Uijeongbu, South Korea. With sleek railcars sliding along elevated tracks, South Korea’s newest light railway is a smooth ride, and the hope is that it can avoid the fiscal train wreck facing similar projects.
But passenger estimates for the rubber-wheeled, driverless light rail transit (LRT) system, which will open to the public in Uijeongbu city north of Seoul on July 1, have already been scaled back.
And government researchers say the 11.1-kilometer stretch of line, which was built under a public-private partnership deal, will cost taxpayers 10 billion won ($8.6 million) a year for the next decade on top of the vast sums already spent.
“Other LRT projects in the country went awry but we believe this one will be different,” said Lee Myung-Se, vice president of Uijeongbu LRT Co.
“Unlike other LRTs, there will be enough demand as it passes through the most populated areas and carries commuters fast to a station where they can transfer to the main subway line linked to Seoul.”
The 15-station line took five years and cost 547 billion won ($469 million) to build — 297.4 billion won from a South Korean consortium led by GS Engineering & Construction and 249.6 billion won from taxpayers.
The French unit of multinational Siemens won orders worth 157 million euros ($196 million) and hopes the project will pave the way for other LRT contracts in South Korea, one of the world’s most densely populated large countries.
“An LRT system is quite ideal for Korean cities because of its flexibility and low costs compared to traditional heavy subway systems,” Benoit Pirard, commercial manager of the project, told AFP.
Researchers for the national parliament are not, however, hopeful about the bottom line. The initial forecast in 2006 estimated daily average passengers at 57,000 but this was scaled back to 31,000 last year.
Based on the latest estimate, the National Assembly Research Service (NARS) predicted in April the line would likely lose 10 billion won a year for the next 10 years.
This means the city, with a population of 450,000, will have to pay up to 10 billion won a year to Uijeongbu LRT Co under a minimum revenue guarantee.
“In light of the size of the city’s budget, it is true this leaves a considerable burden on us,” Lim Hee-An, deputy director of the city government, told AFP.
“However, we think it is worth it to help ease traffic congestion.”
With LRTs opening around the country, critics have accused politicians standing in provincial elections of exaggerating demand to push through “pork-barrel” projects in return for support.
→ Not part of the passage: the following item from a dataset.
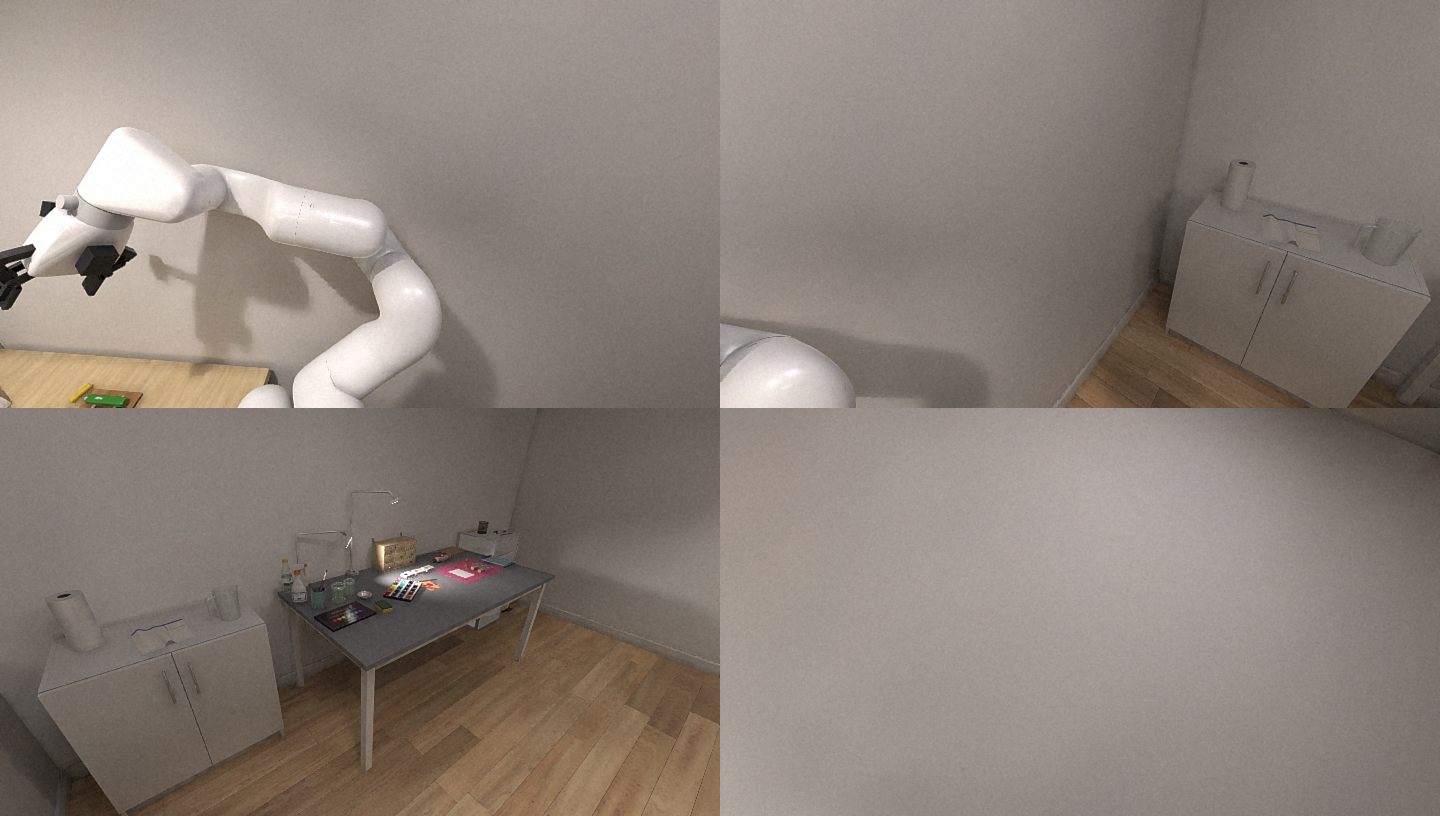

And the NARS warned in a separate April report that LRT projects and most other infrastructure projects being privately financed under minimum revenue guarantees from local governments were like ticking fiscal time bombs.
Public-private partnerships were introduced when South Korea was engulfed by the Asian financial crisis in the late 1990s.
The NARS said they are now set to suck up 41 trillion won of taxpayers’ money over the next 20 years, without taking LRT projects into account.
The country’s first LRT, extending 24 kilometres (15 miles) between Gimhae and Busan on the south coast, opened last September amid fanfare.
But so far it has carried an average 31,000 passengers per day, just 18 percent of what had been predicted, according to NARS.
Unless usage improves, it will face a 1.6 trillion won bill over the next 20 years to compensate private investors who built the project.
Yongin’s LRT, which is due to open in April, has been dogged by controversy over financial hemorrhages, corruption scandals and delays, while daily passenger estimates have been cut from 160,000 to 30,000.
Yongin city faces the prospect of repaying 1.8 trillion won to investors over the next 30 years, NARS said, even under a contract recently amended in the city’s favour.
Another LRT line is being built in the northeastern Seoul district of Dobong, while eight other small projects are planned in the capital plus three in provincial cities, according to the construction ministry.
Yun Sun-Chul of watchdog group Citizens’ Coalition for Economic Justice questioned whether these projects were worthwhile.
“Irresponsible pork-barrel promises, loose oversight and sparse consideration for effectiveness against costs are to blame,” he said.
“The country really needs neutral experts to inspect election promises to examine whether they are economically viable and socially justifiable, before provincial authorities blindly set off on them.”